More importantly there is a difference if you advertise that sound proof room to the public (maybe for business meetings) vs the mafia. Let's say that anyone was technically allowed to reserve the room but you only told mafia members about it then it is reasonable to believe that the room is intended to be used for nefarious activities and not as a general private room. Calling it a general private room and saying it is for businessmen or government officials to talk in private would be a coverup for its real intent.
I'll bite, but then I have a serious question for you.

I'm definitely not cheering on deplatforming – I think it's fraught with problems – but I do think there's a grave danger being posed by extremists plotting violent attacks using these platforms (Twitter, Facebook, Parler) right now. It's complicated! Here are some of my thoughts on the issue (which may conflict or have logical inconsistencies – I'm just a person trying to think through this stuff, and I don't have the answers).
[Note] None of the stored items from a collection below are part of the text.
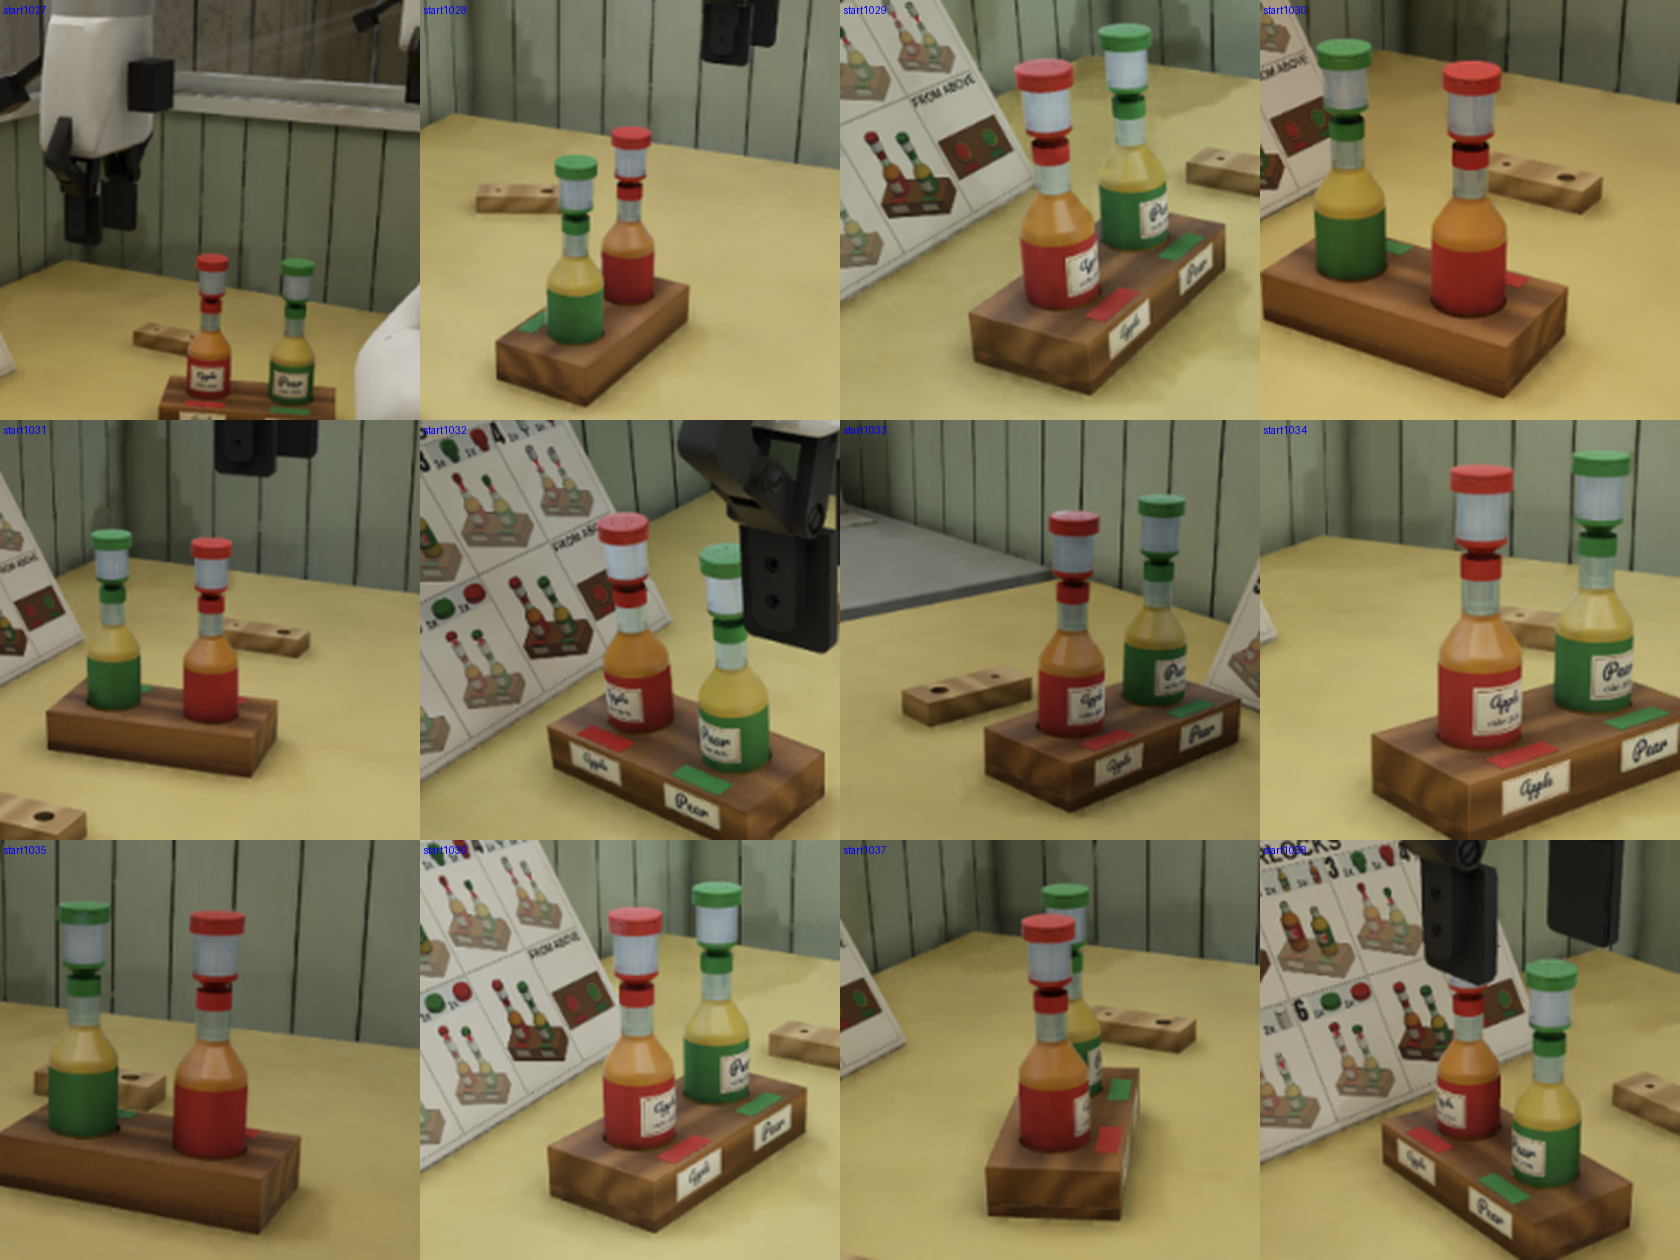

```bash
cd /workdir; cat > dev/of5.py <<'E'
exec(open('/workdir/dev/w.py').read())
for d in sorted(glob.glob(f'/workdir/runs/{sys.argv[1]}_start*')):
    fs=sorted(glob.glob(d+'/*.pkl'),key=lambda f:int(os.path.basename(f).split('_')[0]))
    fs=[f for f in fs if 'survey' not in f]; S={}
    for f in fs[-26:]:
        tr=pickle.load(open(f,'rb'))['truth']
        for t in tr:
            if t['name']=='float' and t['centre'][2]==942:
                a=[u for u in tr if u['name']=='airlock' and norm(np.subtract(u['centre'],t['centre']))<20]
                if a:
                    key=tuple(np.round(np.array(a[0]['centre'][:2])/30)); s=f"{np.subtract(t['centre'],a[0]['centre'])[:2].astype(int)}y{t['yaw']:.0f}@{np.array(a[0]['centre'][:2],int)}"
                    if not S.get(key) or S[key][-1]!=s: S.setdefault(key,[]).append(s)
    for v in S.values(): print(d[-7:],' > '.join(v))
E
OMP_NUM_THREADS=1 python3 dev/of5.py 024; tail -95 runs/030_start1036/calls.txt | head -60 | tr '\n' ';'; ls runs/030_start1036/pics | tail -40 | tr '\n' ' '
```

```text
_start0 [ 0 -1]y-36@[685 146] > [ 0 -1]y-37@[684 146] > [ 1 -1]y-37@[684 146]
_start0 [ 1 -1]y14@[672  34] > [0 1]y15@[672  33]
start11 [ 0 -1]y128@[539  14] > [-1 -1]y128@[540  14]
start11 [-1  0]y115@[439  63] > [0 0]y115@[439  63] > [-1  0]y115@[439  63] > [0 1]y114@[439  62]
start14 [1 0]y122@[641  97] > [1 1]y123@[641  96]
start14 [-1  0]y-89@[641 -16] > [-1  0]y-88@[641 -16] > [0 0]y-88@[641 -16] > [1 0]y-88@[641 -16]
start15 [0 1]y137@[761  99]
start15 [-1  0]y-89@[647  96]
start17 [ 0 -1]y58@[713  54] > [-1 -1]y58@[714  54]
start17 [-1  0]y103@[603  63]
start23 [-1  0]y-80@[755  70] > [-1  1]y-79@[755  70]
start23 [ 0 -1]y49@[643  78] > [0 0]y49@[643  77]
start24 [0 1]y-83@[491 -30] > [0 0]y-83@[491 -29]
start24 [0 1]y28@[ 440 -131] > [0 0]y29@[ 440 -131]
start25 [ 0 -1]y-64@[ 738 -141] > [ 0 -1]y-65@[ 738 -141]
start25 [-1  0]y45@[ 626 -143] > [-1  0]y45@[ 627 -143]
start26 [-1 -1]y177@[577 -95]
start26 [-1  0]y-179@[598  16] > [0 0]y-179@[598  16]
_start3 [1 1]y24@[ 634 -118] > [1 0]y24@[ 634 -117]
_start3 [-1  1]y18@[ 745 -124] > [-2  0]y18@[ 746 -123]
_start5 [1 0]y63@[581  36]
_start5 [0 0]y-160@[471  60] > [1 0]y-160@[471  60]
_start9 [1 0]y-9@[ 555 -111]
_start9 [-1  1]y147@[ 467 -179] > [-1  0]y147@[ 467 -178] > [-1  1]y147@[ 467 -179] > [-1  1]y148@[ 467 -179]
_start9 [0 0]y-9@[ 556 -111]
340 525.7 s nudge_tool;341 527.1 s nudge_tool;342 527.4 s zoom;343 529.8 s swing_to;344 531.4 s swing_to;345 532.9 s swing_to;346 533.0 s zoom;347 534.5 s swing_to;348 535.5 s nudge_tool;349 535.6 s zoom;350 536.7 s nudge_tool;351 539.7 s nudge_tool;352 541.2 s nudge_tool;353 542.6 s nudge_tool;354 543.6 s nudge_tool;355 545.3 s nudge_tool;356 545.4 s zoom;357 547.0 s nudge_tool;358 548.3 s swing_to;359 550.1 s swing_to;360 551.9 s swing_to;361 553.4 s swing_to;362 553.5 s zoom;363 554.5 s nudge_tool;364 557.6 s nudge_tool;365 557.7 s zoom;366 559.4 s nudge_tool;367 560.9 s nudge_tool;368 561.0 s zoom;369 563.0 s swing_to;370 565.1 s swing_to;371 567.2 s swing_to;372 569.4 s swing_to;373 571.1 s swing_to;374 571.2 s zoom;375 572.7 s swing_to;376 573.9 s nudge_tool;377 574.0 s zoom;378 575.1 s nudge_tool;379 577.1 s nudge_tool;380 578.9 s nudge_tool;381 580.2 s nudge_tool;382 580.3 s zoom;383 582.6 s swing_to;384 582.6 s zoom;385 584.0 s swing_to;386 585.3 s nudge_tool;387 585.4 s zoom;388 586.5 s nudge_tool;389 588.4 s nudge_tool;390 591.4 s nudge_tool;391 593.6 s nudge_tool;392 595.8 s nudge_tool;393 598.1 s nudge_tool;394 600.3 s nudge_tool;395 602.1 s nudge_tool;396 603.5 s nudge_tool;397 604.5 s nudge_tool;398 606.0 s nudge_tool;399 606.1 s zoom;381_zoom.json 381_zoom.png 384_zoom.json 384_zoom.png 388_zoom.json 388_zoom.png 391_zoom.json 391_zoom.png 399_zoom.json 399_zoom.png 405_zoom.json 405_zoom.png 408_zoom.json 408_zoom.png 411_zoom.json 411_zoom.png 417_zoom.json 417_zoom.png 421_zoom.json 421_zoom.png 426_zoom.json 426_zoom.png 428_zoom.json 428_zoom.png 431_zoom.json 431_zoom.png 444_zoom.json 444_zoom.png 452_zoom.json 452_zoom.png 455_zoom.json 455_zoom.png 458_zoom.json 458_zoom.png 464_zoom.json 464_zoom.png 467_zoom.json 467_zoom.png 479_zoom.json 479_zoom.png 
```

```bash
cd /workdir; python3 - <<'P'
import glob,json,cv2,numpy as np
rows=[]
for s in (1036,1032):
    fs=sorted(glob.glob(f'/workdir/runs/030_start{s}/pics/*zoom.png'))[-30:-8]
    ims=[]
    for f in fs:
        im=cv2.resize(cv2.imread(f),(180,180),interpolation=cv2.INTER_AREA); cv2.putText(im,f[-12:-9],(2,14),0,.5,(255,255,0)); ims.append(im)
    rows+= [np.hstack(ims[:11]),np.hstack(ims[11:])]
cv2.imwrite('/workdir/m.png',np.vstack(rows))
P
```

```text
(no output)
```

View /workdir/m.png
- Private conversations should be private, always, and there should be no back doors, ever. The only regulations regarding private conversations should be to strengthen them. I think it's okay for law enforcement to try to crack those private conversations, but I am vehemently against requiring a "secure back door" that (supposedly) only the government has access to, or laws preventing tech companies attempting to make uncrackable encryption.

- Any rules created about this stuff should be applied equally across the board to all people, regardless of political persuasion or position in government.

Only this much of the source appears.